The case of monolithic applications
In general, deploying platform-specific monolithic applications on batch-oriented grid infrastructure software is as simple as installing the application on all grid nodes and writing some "glue code" that will integrate user requests, parameter passing, and program calls from the grid infrastructure. See Figure 2.
Figure 2. Deploying monolithic applications using the standard enablement pattern
This "glue code" we're talking about is what makes this an integration job. In most cases, you can integrate a monolithic application and a batch-oriented grid infrastructure product through scripting. You can use Perl, Python, or ordinary shell scripts to integrate user requests, parameter passing, and application calls within the context of the grid infrastructure software.
The caveat has to do with what a monolithic application does and how it does it. Monolithic applications tend to try to be all things to all people. That's one reason they're monolithic (modules are not trustworthy to some people). Sometimes, monolithic applications have, among other things, embedded grid functionality. Embedded items and the way in which such functionality was implemented will determine whether the application can run on a grid.
For instance, a monolithic application that does not have any built-in grid infrastructure functionality will be easier to enable than others. An example would be a similar application that, on top of doing what it is supposed to do, also takes care of tasks such as scheduling which instance processes what request, or which database tables need to be locked on behalf of a given user, or when transaction affinity needs to be enforced. However, we still need to look into how the built-in grid functionality was implemented.
If the built-in grid functionality can be turned off from within the application, then this monolithic piece of code will be able to run on top of batch-oriented grid infrastructure software with no problem. If, on the other hand, the grid functionality is built deep into the application and it cannot be turned off, then we have a problem.
In general, the extent of the work needed to turn off built-in grid infrastructure functionality is very high. When programmers were learning to reuse code, they also learned to abstract functionality both ways: up and down. Embedding grid infrastructure features in business logic frameworks is an example of abstracting functionality down.

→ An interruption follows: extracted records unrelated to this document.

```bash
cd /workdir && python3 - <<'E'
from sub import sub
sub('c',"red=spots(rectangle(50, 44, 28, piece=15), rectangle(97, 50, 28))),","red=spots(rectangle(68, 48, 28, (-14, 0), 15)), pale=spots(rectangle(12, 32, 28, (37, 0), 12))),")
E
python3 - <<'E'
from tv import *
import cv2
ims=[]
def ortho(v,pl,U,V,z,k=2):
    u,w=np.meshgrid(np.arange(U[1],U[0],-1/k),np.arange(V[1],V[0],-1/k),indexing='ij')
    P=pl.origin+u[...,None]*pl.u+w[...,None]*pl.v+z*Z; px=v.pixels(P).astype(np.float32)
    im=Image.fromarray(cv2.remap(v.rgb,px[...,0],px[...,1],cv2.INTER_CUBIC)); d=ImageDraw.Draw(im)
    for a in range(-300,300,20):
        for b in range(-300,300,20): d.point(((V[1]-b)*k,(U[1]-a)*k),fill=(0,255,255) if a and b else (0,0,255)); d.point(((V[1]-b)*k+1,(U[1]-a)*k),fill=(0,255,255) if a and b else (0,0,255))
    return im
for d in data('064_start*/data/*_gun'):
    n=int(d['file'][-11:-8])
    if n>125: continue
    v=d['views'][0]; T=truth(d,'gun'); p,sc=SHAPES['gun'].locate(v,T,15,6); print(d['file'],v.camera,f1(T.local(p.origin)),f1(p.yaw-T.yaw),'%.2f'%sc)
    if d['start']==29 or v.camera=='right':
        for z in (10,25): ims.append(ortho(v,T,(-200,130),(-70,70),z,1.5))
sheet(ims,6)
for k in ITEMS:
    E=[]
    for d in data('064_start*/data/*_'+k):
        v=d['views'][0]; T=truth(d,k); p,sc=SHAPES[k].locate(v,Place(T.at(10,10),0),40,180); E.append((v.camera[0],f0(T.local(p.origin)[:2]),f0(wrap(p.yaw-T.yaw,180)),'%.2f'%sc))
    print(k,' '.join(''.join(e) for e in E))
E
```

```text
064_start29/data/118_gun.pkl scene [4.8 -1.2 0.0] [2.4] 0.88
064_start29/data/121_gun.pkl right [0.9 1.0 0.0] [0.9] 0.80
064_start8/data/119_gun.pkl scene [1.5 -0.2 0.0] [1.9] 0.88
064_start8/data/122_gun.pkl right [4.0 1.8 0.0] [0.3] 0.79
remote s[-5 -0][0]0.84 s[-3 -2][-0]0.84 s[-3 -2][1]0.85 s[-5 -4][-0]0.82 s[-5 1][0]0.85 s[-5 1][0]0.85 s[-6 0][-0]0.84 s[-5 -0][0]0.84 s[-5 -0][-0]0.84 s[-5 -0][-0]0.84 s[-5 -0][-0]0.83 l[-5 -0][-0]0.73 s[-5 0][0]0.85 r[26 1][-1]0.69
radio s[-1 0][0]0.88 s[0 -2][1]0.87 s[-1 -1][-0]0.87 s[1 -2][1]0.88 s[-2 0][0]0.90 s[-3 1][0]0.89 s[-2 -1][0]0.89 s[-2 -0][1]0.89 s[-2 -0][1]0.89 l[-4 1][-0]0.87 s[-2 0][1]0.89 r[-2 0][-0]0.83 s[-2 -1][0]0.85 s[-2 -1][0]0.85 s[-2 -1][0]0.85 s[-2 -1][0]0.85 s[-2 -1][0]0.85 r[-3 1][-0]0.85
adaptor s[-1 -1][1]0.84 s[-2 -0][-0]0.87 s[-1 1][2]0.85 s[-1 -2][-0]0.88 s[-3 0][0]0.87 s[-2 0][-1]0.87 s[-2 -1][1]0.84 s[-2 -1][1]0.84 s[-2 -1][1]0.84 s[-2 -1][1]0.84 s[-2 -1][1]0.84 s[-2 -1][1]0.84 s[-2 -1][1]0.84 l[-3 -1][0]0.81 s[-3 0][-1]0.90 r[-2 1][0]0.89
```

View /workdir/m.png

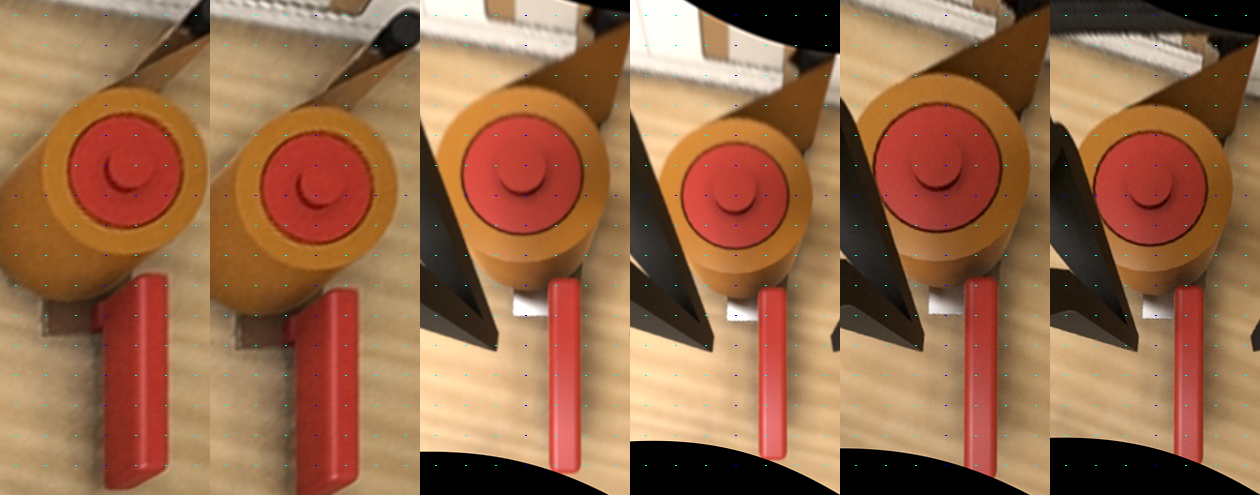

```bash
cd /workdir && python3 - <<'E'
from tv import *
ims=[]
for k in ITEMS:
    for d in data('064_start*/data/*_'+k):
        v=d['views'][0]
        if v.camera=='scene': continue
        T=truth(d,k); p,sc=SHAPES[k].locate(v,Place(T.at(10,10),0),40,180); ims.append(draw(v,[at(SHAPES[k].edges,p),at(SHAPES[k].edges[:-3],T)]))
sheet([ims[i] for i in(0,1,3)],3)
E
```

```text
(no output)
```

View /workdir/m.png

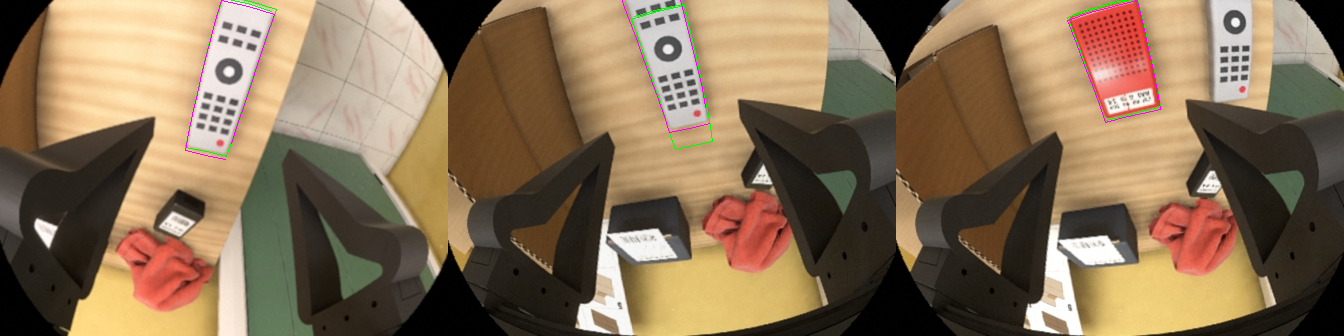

We can't blame programmers for doing this. At the time when most platform-specific distributed applications were written, very few people were thinking about grid computing. At the time, nobody even considered the possibility of finding ready-made containers for their applications, much less complete grid infrastructures where they could just deploy their code and move on with their lives.
The case of modular applications
In general, enabling modular platform-specific distributed applications will be easier than enabling monolithic applications. The reason I say this is that modular applications give you choices on how to deploy them. There are caveats just as in the previous case, but with modular applications, easier ways to get around them.
One of the main advantages modular applications have is the possibility of turning off modules when necessary. This way, any environment-related functionality can be rendered to the grid infrastructure.
As in the case of monolithic applications, the existence of built-in grid features and whether they can be turned off or stripped out will also determine the degree of difficulty for the grid enablement effort.
The difference is that most modular applications, when they have any built-in grid features, will most likely concentrate that functionality in a single module, or a group of specialized modules. This should make it easier (in theory) to turn those modules off or to just eliminate them altogether.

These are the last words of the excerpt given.